The religious discrimination bill proposed by Australia's coalition government is being well received generally, though some conservative members of parliament have asked instead for a religious freedom bill.

Highlights

By (CNA/EWTN)
Catholic Online (https://www.catholic.org)
7/10/2019 (3 months ago)

Published in Europe


Canberra, Australia, (CNA) - The religious discrimination bill would make it unlawful to discriminate against people on the ground of their religious belief or activity; establish a religious freedom commissioner at the Australian Human Rights Commission; and amend existing laws regarding religious freedom, including marriage and charities law, and objects clauses in anti-discrimination law.

The government wants to make religious belief and activity a protected class, like race or sex. It also hopes to ensure that groups rejecting same-sex marriage are not stripped of their charitable status.

Prime Minister Scott Morrison said July 9 that "of course we will do what we need to do from a legislative point of view," but "what all that boils down to is the culture in this country. It's not the laws that make freedom of religion work, it's the culture that accepts it."

Morrison's coalition government is led by the Liberal Party, which is joined by the National Party. The opposition Australian Labor Party is expected to back the bill.

Coalition MPs were briefed on the bill by attorney-general Christian Porter July 5.

Afterwards, Porter told Guardian Australia that "a bill like this would provide a very powerful avenue for someone who believed that a general rule in their employment especially disadvantaged them because of their religion, to argue that that rule was contrary to the act and unfair."

He said the bill "provides an avenue for people who think a rule in their employment has unfairly disadvantaged them or led to their termination unfairly because of their religion, provides an avenue for complaint and potentially redress in those circumstances, and so it goes a long way to protect people from being discriminated against in the context of their employment."

Senator Concetta Fierravanti-Wells, of the Liberal Party, voiced concerns July 9 that the bill does not go far enough, saying it "would be defensive in nature and limited to protecting against acts and practices by others which are discriminatory on the grounds of religion."

She said that "quiet Australians now expect the Coalition to legislate to protect their religious freedom."

Porter made a case for the superiority of a religious discrimination bill over a religious freedom bill.

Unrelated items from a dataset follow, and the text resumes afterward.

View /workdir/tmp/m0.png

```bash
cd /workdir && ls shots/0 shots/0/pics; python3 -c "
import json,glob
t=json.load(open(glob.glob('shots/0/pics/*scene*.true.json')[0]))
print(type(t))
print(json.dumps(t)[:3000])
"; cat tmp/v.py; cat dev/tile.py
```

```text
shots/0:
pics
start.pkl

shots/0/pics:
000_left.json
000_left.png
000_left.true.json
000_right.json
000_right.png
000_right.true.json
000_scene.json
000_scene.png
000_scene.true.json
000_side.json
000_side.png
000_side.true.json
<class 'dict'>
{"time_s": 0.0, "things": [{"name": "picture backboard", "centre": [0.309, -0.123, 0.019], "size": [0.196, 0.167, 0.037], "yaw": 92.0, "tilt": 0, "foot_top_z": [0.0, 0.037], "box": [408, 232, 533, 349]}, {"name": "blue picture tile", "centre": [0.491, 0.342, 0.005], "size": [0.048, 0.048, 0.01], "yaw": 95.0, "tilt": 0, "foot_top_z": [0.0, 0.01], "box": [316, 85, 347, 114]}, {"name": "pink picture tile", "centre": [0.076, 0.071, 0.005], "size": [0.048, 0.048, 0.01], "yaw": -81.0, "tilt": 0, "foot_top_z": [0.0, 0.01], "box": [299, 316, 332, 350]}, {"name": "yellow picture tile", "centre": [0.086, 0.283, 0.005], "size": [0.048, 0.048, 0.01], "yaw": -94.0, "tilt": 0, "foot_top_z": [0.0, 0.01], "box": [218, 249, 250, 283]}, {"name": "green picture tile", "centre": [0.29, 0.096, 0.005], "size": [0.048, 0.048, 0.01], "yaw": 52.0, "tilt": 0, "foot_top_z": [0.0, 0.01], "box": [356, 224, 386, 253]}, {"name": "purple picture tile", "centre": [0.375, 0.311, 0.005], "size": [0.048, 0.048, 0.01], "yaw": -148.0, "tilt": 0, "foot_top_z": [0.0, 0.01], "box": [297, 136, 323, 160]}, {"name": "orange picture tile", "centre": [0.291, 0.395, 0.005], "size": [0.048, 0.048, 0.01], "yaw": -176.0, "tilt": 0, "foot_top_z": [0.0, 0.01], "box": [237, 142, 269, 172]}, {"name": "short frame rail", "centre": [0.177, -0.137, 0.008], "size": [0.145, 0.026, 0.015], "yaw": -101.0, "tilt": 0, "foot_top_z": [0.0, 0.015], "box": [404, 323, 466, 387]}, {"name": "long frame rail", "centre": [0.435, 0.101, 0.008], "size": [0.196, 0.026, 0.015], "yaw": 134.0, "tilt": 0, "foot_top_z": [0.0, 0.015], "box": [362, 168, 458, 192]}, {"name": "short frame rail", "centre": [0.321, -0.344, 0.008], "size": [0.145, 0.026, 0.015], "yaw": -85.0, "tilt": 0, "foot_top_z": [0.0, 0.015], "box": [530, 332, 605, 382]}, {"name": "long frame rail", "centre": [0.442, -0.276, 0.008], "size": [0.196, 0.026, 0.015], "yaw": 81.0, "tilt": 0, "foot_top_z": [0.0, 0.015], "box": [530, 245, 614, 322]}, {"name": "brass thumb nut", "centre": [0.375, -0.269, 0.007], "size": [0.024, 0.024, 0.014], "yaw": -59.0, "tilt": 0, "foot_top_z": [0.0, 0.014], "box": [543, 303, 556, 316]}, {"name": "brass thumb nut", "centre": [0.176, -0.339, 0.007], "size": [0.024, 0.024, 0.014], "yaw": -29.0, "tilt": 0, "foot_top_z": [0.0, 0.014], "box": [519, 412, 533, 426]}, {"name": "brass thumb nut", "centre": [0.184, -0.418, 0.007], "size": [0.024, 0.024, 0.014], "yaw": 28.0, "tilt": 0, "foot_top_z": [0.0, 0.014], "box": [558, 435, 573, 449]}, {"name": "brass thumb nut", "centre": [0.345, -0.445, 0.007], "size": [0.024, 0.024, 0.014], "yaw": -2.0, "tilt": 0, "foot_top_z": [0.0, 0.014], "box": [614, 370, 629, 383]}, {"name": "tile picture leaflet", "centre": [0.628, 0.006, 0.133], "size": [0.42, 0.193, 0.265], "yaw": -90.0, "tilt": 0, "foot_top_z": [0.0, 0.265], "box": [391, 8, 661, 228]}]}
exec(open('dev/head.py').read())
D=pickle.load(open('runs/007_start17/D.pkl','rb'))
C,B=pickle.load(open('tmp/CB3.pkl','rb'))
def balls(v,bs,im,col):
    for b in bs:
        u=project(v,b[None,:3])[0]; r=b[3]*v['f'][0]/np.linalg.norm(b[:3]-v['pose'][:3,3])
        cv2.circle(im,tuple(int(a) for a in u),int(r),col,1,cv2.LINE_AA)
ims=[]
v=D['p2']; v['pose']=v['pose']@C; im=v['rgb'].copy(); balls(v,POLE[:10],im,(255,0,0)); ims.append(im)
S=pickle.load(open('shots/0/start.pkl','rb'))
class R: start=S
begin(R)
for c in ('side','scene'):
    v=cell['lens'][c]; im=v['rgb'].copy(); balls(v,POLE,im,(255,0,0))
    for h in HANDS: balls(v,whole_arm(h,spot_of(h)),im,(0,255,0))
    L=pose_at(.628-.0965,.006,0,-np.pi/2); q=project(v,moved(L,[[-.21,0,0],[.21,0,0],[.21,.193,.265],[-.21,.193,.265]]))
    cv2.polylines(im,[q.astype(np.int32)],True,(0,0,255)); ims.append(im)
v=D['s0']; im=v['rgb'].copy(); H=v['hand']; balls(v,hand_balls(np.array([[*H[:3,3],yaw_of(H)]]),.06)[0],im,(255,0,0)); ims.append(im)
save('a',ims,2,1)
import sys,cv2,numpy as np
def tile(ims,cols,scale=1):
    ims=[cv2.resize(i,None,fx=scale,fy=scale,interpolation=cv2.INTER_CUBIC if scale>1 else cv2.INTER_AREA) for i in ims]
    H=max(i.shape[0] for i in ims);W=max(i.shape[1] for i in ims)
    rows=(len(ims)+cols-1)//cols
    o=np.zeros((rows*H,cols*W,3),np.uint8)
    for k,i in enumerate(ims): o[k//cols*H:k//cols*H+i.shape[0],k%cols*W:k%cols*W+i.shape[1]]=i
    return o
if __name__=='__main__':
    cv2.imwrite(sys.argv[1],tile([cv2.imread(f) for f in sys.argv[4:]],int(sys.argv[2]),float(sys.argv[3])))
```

"As soon as you say, 'Here is a bill that says everyone has a right to freedom of speech, everyone has got a right to freedom of association, to freedom of religion' they all start competing with each other, and eventually you get the circumstance that you have got in America where the highest court in the land decides what is more important: the right to free choice or the right to life, and then the decisions around how the boundaries on really, really sensitive public policy decisions are made get made by courts," the attorney-general stated.

Senator Pauline Hanson, of the One Nation Party, expressed concern on Facebook July 9 that "the government may be creating a pathway for extremists to practice polygamy, genital mutilation, or even under-aged marriage."

One Nation, an Australian nationalist party, is a crossbench party with two seats in the country's 76-member Senate. It does not have a member in the House of Representatives.

"Many people, including myself, are concerned about the rights of Australians who practice a legitimate religious faith," Hanson said. "But what do we do when a belief clashes with the laws and customs of our land?"

The religious discrimination bill is being introduced to implement a commitment made in the 2019 federal election.

A review of religious freedom in Australia was finished in May 2018, making 20 recommendations; among these was a Religious Discrimination Bill.

The government has asked the Australian Law Reform Commission to report on how to balance competing claims of religious freedom rights and LGBT rights.

Australia has seen debate over religious freedom in recent years with respect to the seal of the confessional, hiring decisions, and same-sex marriage.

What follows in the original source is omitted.